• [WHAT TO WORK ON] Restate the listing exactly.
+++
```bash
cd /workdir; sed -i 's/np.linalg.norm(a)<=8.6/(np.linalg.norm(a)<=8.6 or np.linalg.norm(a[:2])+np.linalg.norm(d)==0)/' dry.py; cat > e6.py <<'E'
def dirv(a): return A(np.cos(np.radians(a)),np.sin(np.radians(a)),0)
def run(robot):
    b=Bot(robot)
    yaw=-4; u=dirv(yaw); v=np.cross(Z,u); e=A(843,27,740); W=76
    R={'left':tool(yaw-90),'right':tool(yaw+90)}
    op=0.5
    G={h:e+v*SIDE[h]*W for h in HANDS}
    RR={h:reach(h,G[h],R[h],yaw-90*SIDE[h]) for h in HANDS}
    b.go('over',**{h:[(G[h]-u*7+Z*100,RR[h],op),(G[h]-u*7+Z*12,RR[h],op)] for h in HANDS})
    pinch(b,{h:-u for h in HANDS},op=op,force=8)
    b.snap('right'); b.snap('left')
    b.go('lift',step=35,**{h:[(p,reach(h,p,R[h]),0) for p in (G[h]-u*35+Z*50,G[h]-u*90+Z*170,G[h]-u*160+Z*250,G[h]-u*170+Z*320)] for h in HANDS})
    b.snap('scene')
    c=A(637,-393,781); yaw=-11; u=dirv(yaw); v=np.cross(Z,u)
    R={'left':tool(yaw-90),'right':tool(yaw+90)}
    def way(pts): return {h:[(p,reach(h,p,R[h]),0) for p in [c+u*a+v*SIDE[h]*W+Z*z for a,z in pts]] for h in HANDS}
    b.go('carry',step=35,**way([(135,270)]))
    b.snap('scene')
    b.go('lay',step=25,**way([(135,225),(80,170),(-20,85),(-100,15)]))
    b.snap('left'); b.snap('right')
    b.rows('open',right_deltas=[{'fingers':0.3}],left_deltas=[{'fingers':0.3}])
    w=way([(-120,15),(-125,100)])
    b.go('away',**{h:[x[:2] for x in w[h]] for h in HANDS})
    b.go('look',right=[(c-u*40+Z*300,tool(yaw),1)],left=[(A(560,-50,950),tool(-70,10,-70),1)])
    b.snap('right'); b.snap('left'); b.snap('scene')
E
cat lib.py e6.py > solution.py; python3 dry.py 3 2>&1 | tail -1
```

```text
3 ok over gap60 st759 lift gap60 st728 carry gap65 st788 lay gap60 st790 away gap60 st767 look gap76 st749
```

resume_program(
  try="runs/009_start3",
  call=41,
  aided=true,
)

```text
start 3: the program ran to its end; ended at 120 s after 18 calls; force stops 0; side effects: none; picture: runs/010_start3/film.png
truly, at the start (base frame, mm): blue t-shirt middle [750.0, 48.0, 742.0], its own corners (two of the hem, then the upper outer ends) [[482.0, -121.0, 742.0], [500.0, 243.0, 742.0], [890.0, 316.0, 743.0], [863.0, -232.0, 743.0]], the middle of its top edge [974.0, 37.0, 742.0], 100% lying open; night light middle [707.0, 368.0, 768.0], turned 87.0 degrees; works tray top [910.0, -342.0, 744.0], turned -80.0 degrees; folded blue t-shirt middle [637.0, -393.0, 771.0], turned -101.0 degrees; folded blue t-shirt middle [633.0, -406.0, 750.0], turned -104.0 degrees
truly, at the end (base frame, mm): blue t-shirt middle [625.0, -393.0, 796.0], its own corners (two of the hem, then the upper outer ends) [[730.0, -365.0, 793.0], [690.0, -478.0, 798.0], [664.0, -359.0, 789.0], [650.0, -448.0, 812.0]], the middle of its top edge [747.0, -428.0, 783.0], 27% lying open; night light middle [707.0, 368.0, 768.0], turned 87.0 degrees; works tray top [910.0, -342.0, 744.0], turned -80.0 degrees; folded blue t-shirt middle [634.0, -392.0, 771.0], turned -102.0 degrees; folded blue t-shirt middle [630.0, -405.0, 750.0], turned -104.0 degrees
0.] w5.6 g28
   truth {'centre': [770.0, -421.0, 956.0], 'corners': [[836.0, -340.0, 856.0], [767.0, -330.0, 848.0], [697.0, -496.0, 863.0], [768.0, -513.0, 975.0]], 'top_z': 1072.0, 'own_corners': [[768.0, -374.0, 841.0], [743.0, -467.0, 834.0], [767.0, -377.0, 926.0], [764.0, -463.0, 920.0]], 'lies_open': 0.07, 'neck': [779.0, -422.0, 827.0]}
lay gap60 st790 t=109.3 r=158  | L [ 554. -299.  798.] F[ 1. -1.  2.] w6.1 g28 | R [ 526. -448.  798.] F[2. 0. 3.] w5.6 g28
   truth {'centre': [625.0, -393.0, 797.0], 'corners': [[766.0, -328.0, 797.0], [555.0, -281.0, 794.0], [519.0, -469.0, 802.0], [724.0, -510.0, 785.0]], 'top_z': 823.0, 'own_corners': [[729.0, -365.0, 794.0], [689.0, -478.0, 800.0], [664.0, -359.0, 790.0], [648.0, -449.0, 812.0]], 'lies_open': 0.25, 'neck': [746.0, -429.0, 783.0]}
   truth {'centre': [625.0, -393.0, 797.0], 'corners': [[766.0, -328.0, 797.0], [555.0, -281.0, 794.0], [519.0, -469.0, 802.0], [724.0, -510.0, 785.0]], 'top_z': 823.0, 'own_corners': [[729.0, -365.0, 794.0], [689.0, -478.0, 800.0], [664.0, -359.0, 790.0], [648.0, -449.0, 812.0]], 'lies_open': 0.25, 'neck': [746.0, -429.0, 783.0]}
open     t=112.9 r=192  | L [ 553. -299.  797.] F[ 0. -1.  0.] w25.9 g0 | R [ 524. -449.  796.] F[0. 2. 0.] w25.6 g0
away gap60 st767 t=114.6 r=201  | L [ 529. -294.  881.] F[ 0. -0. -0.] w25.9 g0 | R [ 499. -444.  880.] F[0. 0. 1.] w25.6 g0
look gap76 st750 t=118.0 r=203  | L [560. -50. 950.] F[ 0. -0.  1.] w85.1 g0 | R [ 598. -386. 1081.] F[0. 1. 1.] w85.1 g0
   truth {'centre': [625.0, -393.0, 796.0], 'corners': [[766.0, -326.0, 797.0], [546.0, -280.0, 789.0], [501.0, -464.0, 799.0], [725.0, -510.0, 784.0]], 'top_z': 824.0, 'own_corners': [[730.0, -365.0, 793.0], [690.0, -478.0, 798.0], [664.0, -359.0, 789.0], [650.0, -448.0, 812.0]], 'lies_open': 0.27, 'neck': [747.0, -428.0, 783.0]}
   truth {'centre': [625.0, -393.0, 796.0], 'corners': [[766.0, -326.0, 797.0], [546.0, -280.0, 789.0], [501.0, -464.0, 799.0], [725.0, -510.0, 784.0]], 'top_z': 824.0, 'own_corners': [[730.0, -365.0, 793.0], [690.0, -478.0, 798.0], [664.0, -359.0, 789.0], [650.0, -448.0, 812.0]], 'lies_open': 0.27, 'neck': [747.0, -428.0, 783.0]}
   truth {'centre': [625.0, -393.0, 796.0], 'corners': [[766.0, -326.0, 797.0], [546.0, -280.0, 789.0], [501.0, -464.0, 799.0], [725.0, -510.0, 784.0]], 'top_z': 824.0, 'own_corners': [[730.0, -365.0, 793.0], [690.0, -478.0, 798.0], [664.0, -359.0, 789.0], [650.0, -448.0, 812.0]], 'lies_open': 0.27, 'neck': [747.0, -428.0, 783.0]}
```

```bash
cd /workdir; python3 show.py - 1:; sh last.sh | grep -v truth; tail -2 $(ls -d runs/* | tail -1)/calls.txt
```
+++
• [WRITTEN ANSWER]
```bash
cd /workdir; sed -i 's/np.linalg.norm(a)<=8.6/(np.linalg.norm(a)<=8.6 or np.linalg.norm(a[:2])+np.linalg.norm(d)==0)/' dry.py; cat > e6.py <<'E'
def dirv(a): return A(np.cos(np.radians(a)),np.sin(np.radians(a)),0)
def run(robot):
    b=Bot(robot)
    yaw=-4; u=dirv(yaw); v=np.cross(Z,u); e=A(843,27,740); W=76
    R={'left':tool(yaw-90),'right':tool(yaw+90)}
    op=0.5
    G={h:e+v*SIDE[h]*W for h in HANDS}
    RR={h:reach(h,G[h],R[h],yaw-90*SIDE[h]) for h in HANDS}
    b.go('over',**{h:[(G[h]-u*7+Z*100,RR[h],op),(G[h]-u*7+Z*12,RR[h],op)] for h in HANDS})
    pinch(b,{h:-u for h in HANDS},op=op,force=8)
    b.snap('right'); b.snap('left')
    b.go('lift',step=35,**{h:[(p,reach(h,p,R[h]),0) for p in (G[h]-u*35+Z*50,G[h]-u*90+Z*170,G[h]-u*160+Z*250,G[h]-u*170+Z*320)] for h in HANDS})
    b.snap('scene')
    c=A(637,-393,781); yaw=-11; u=dirv(yaw); v=np.cross(Z,u)
    R={'left':tool(yaw-90),'right':tool(yaw+90)}
    def way(pts): return {h:[(p,reach(h,p,R[h]),0) for p in [c+u*a+v*SIDE[h]*W+Z*z for a,z in pts]] for h in HANDS}
    b.go('carry',step=35,**way([(135,270)]))
    b.snap('scene')
    b.go('lay',step=25,**way([(135,225),(80,170),(-20,85),(-100,15)]))
    b.snap('left'); b.snap('right')
    b.rows('open',right_deltas=[{'fingers':0.3}],left_deltas=[{'fingers':0.3}])
    w=way([(-120,15),(-125,100)])
    b.go('away',**{h:[x[:2] for x in w[h]] for h in HANDS})
    b.go('look',right=[(c-u*40+Z*300,tool(yaw),1)],left=[(A(560,-50,950),tool(-70,10,-70),1)])
    b.snap('right'); b.snap('left'); b.snap('scene')
E
cat lib.py e6.py > solution.py; python3 dry.py 3 2>&1 | tail -1
```

```text
3 ok over gap60 st759 lift gap60 st728 carry gap65 st788 lay gap60 st790 away gap60 st767 look gap76 st749
```

resume_program(
  try="runs/009_start3",
  call=41,
  aided=true,
)

```text
start 3: the program ran to its end; ended at 120 s after 18 calls; force stops 0; side effects: none; picture: runs/010_start3/film.png
truly, at the start (base frame, mm): blue t-shirt middle [750.0, 48.0, 742.0], its own corners (two of the hem, then the upper outer ends) [[482.0, -121.0, 742.0], [500.0, 243.0, 742.0], [890.0, 316.0, 743.0], [863.0, -232.0, 743.0]], the middle of its top edge [974.0, 37.0, 742.0], 100% lying open; night light middle [707.0, 368.0, 768.0], turned 87.0 degrees; works tray top [910.0, -342.0, 744.0], turned -80.0 degrees; folded blue t-shirt middle [637.0, -393.0, 771.0], turned -101.0 degrees; folded blue t-shirt middle [633.0, -406.0, 750.0], turned -104.0 degrees
truly, at the end (base frame, mm): blue t-shirt middle [625.0, -393.0, 796.0], its own corners (two of the hem, then the upper outer ends) [[730.0, -365.0, 793.0], [690.0, -478.0, 798.0], [664.0, -359.0, 789.0], [650.0, -448.0, 812.0]], the middle of its top edge [747.0, -428.0, 783.0], 27% lying open; night light middle [707.0, 368.0, 768.0], turned 87.0 degrees; works tray top [910.0, -342.0, 744.0], turned -80.0 degrees; folded blue t-shirt middle [634.0, -392.0, 771.0], turned -102.0 degrees; folded blue t-shirt middle [630.0, -405.0, 750.0], turned -104.0 degrees
0.] w5.6 g28
   truth {'centre': [770.0, -421.0, 956.0], 'corners': [[836.0, -340.0, 856.0], [767.0, -330.0, 848.0], [697.0, -496.0, 863.0], [768.0, -513.0, 975.0]], 'top_z': 1072.0, 'own_corners': [[768.0, -374.0, 841.0], [743.0, -467.0, 834.0], [767.0, -377.0, 926.0], [764.0, -463.0, 920.0]], 'lies_open': 0.07, 'neck': [779.0, -422.0, 827.0]}
lay gap60 st790 t=109.3 r=158  | L [ 554. -299.  798.] F[ 1. -1.  2.] w6.1 g28 | R [ 526. -448.  798.] F[2. 0. 3.] w5.6 g28
   truth {'centre': [625.0, -393.0, 797.0], 'corners': [[766.0, -328.0, 797.0], [555.0, -281.0, 794.0], [519.0, -469.0, 802.0], [724.0, -510.0, 785.0]], 'top_z': 823.0, 'own_corners': [[729.0, -365.0, 794.0], [689.0, -478.0, 800.0], [664.0, -359.0, 790.0], [648.0, -449.0, 812.0]], 'lies_open': 0.25, 'neck': [746.0, -429.0, 783.0]}
   truth {'centre': [625.0, -393.0, 797.0], 'corners': [[766.0, -328.0, 797.0], [555.0, -281.0, 794.0], [519.0, -469.0, 802.0], [724.0, -510.0, 785.0]], 'top_z': 823.0, 'own_corners': [[729.0, -365.0, 794.0], [689.0, -478.0, 800.0], [664.0, -359.0, 790.0], [648.0, -449.0, 812.0]], 'lies_open': 0.25, 'neck': [746.0, -429.0, 783.0]}
open     t=112.9 r=192  | L [ 553. -299.  797.] F[ 0. -1.  0.] w25.9 g0 | R [ 524. -449.  796.] F[0. 2. 0.] w25.6 g0
away gap60 st767 t=114.6 r=201  | L [ 529. -294.  881.] F[ 0. -0. -0.] w25.9 g0 | R [ 499. -444.  880.] F[0. 0. 1.] w25.6 g0
look gap76 st750 t=118.0 r=203  | L [560. -50. 950.] F[ 0. -0.  1.] w85.1 g0 | R [ 598. -386. 1081.] F[0. 1. 1.] w85.1 g0
   truth {'centre': [625.0, -393.0, 796.0], 'corners': [[766.0, -326.0, 797.0], [546.0, -280.0, 789.0], [501.0, -464.0, 799.0], [725.0, -510.0, 784.0]], 'top_z': 824.0, 'own_corners': [[730.0, -365.0, 793.0], [690.0, -478.0, 798.0], [664.0, -359.0, 789.0], [650.0, -448.0, 812.0]], 'lies_open': 0.27, 'neck': [747.0, -428.0, 783.0]}
   truth {'centre': [625.0, -393.0, 796.0], 'corners': [[766.0, -326.0, 797.0], [546.0, -280.0, 789.0], [501.0, -464.0, 799.0], [725.0, -510.0, 784.0]], 'top_z': 824.0, 'own_corners': [[730.0, -365.0, 793.0], [690.0, -478.0, 798.0], [664.0, -359.0, 789.0], [650.0, -448.0, 812.0]], 'lies_open': 0.27, 'neck': [747.0, -428.0, 783.0]}
   truth {'centre': [625.0, -393.0, 796.0], 'corners': [[766.0, -326.0, 797.0], [546.0, -280.0, 789.0], [501.0, -464.0, 799.0], [725.0, -510.0, 784.0]], 'top_z': 824.0, 'own_corners': [[730.0, -365.0, 793.0], [690.0, -478.0, 798.0], [664.0, -359.0, 789.0], [650.0, -448.0, 812.0]], 'lies_open': 0.27, 'neck': [747.0, -428.0, 783.0]}
```

```bash
cd /workdir; python3 show.py - 1:; sh last.sh | grep -v truth; tail -2 $(ls -d runs/* | tail -1)/calls.txt
```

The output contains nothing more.